Do the story without using your own name or your mother's name. IMake up names. If part of it is fiction and part non-fiction, list it as true and add a postscript at the end letting us know which part was fiction.
They slapped my mothers face the night I was born and told her to shut up. It was the beginning of fall and my mother was always the nervous kind. She was having a baby in a cold delivery room on an ice cold surgical table. It was getting late and the labor had taken hours. The doctor was getting short tempered with my mothers crying every time she had a contraction. They didn't have pain medication or spinal blocks those days at least not where she was and the doctor had a hot date that night and let my mother know she was holding things up and because of her he might have to be late. He wasn't happy about that. But at eight thirty PM, I finally entered the world and as I came out my mother screamed and the nurse slapped her across the face and said, What's wrong with you? You're only having a baby, stop making all that racket."
Mother cried softly, but it was no longer from pain, it was because she was always the nervous sort and all she needed was some kindness and understanding. But their wasn't any to be had on that evening. But she did have a healthy newborn daughter.
ps. The facts are true but the writing of its exact happening is fiction.
Happy Birthday
By
Karen Micallef Tylutki
Sept. 02, 2009
The snow was coming down in unmercifully.
The drifts piled high in five-foot drifts.
The taxi cab had limped along the city streets with four working girls and a pregnant teenager and finally made it to the hospital as the young girl in frenzied labor pains begged the driver for help into the medical building.
It was her first.
The baby was two weeks late.
She was the size of a small igloo and very young and very scared.
Although she had family, in-laws, a husband...there she faced motherhood alone.
The driver helped her out of the car, but had several fares to pick up and left her at the doorway.
It was morning rush hour.
She laid in the hospital bed has quietly and properly as a well bred lady should, whimpering from time to time but not fully dilated to give birth.
She refused medicine.
Nothing would compromise her baby's well being!
Hours passed.
The woman in the next bed screamed and ranted and raved endlessly and drove the poor girl crazy.
Her roommate was having a baby, too...and nurses were called in incessantly to attend her.
Her doctor stroked her and made a fuss and pampered her and chastised the nurses for complaining about her.
Finally, the young girls husband arrived at her bedside.
He had finished his day at work, went home, washed up, sat down to dinner and enjoyed his mother's meal. He thought or was told...who knows the truth of it...his wife, Theresa was resting and not to disturb her.
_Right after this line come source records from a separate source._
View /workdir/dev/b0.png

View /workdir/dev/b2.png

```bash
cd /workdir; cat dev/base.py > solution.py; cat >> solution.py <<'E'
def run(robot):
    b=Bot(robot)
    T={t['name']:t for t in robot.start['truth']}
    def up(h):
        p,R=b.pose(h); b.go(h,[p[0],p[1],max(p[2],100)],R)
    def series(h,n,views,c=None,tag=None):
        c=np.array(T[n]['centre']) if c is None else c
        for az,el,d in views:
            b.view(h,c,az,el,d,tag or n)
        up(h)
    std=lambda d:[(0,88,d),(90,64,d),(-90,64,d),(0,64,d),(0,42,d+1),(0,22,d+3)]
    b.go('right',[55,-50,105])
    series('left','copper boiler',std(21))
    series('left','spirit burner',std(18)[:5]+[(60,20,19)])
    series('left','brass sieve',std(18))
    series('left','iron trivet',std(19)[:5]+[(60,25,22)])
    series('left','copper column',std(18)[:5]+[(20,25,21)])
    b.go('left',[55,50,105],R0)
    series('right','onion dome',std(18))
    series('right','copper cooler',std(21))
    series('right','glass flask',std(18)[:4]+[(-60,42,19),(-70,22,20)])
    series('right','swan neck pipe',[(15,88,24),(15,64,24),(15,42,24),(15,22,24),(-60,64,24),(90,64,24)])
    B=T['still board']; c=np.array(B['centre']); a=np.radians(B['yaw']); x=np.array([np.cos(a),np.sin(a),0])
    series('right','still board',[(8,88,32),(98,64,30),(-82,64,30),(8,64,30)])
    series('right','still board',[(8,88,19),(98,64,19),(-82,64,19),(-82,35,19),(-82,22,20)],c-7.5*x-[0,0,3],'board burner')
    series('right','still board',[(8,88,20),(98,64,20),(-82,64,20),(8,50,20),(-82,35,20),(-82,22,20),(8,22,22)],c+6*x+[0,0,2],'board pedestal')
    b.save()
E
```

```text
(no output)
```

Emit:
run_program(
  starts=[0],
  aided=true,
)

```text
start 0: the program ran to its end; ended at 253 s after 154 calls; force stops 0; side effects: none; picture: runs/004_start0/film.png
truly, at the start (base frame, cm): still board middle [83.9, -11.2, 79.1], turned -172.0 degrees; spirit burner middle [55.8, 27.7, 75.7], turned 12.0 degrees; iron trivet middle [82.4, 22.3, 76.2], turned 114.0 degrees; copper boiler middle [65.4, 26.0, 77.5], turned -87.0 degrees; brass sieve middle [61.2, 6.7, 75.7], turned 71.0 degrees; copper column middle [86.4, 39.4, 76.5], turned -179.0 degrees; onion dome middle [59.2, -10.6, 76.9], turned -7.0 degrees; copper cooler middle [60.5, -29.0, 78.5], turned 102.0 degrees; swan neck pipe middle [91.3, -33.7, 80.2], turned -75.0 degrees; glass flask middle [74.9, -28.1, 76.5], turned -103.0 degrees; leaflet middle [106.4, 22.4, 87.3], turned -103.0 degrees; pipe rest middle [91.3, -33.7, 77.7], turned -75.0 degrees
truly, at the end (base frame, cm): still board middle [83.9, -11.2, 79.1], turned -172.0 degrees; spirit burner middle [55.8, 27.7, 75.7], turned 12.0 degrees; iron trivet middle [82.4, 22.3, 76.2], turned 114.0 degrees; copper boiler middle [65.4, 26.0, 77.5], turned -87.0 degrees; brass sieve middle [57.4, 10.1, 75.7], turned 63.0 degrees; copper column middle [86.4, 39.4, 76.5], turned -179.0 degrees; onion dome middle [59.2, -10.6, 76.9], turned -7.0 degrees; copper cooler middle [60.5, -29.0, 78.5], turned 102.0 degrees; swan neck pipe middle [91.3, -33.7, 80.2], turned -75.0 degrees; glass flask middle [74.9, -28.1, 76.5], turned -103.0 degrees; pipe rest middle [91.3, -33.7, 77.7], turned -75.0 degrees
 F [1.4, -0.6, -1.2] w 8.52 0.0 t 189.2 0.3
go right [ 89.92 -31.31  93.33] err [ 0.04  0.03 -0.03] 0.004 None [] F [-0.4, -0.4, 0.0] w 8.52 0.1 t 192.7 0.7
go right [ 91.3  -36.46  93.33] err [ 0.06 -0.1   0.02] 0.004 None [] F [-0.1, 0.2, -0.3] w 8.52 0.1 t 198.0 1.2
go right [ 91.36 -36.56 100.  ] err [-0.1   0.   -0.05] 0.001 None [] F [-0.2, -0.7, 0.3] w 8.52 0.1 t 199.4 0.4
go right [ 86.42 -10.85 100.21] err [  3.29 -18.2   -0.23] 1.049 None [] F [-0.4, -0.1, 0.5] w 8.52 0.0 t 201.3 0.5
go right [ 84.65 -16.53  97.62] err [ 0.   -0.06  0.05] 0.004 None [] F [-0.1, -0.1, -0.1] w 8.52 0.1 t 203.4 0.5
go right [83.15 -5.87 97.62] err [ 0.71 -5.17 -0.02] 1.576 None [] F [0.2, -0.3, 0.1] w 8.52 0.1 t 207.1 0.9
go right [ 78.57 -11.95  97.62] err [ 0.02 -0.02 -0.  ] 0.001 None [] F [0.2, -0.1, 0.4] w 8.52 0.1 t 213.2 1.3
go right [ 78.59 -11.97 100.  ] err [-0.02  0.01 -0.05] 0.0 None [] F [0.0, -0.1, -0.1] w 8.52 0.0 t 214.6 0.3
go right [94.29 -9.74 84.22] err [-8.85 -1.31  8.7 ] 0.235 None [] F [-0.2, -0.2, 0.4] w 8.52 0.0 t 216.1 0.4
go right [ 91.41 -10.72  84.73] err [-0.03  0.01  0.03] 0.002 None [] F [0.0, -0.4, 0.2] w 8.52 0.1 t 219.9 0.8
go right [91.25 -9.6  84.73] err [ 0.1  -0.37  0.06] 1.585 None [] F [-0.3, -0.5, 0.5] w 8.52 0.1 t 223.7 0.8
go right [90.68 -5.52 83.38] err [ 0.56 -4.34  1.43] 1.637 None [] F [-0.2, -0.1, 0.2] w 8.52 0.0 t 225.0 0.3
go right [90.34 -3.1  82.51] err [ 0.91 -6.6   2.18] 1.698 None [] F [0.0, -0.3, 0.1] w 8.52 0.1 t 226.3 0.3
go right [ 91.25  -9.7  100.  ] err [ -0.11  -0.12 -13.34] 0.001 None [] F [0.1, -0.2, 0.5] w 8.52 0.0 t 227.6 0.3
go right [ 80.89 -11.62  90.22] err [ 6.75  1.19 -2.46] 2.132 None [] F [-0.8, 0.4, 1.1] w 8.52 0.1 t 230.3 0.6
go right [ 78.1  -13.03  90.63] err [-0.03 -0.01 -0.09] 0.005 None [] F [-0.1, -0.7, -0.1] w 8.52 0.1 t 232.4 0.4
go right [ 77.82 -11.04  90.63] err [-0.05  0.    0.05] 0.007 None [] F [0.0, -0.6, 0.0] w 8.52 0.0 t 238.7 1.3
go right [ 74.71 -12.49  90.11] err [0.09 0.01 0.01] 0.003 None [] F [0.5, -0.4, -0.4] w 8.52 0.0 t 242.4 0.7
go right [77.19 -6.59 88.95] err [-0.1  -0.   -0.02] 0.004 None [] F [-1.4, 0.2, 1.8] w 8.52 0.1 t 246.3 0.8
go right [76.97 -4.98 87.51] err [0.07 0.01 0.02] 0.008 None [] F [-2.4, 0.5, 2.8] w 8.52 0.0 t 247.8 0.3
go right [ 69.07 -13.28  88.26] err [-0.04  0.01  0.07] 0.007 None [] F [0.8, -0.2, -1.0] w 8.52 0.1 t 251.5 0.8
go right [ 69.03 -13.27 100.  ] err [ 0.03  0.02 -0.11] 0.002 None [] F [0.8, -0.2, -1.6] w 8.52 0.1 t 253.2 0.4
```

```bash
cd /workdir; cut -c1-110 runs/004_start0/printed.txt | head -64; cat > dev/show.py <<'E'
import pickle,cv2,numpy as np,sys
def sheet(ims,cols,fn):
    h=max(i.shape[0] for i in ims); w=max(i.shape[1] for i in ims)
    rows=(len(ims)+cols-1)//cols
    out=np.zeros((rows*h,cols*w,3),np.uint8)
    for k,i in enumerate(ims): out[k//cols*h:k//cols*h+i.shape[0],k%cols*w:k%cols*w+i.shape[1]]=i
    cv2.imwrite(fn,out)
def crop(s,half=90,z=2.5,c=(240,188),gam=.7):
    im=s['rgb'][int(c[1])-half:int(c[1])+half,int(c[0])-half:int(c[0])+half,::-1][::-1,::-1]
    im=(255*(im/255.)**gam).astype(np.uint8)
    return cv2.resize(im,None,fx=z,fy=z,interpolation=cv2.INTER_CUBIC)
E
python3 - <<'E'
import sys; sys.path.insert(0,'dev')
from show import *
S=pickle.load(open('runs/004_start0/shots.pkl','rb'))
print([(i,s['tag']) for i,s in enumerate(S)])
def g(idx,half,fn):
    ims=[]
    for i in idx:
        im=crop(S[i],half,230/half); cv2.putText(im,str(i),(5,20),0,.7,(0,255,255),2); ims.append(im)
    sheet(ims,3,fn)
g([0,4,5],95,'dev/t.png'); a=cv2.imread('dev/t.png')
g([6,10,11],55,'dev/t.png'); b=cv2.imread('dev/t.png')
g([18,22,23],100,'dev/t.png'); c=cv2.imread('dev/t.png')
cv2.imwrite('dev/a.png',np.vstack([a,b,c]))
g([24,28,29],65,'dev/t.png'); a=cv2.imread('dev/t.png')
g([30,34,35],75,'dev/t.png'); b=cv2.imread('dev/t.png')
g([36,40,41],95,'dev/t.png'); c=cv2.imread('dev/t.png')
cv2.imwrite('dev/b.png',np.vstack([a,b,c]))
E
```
He sat down in the living room, read the paper and then said to his mother, "I am going to check on Theresa."
She had fallen into a snow drift the morning before and was plucked out 10 minutes later by a stranger who heard a weak voice calling for help on his way to church.
Her began to feel a little uneasy, since she was two weeks late.
Slowly, his foreign born mother laid her hand on his knee. "Paulo, Teresa, she is not in her room; we sent her in a cab to the hospital this morning, after papa went down stairs to open the store.
The young man was speechless. The family store, now closed for the day, left the pick up truck available for the husband, mother-in-law and father-in-law to crowd in the front seat and drive to the hospital. Paulo rushed to Theresa's side. ...it was after 6:30 p.m.
At 7:45 p.m. the time had come for the baby to be born.
At this point, little five foot Theresa asked for anesthesia.
Her baby was born, safe and sound. The baby was a girl, nine pounds, three ounces. She had a full head of brown hair and dark brown eyes.
When Paulo saw the baby in the nursery, he and his family were very happy.
She was chubby and healthy...perfect and alert!
He went into see his wife and she asked hi: "Did you see the baby?" "Whom does she look like”?
He answered with a sad look: "She looks like me."
"Oh that's great!” she answered.
"I wanted her to look like you.” her replied
When Theresa was presented with the baby for breast-feeding, she smiled.
The minute she laid eyes on her, it was love at first sight!
It must have been the same way for the baby, because they have been best friends ever since.
I believe this is pretty much an accurate account.
Maltese Colleen
Sweet Secret- Your story is well-written, and your mother was so brave. Giving birth is one of the most painful and difficult things on earth. The slap from the nurse was cruel.
Maltese, I loved the "size of a small igloo" phrase. I had to laugh. The story was well done. You were really a "snow baby."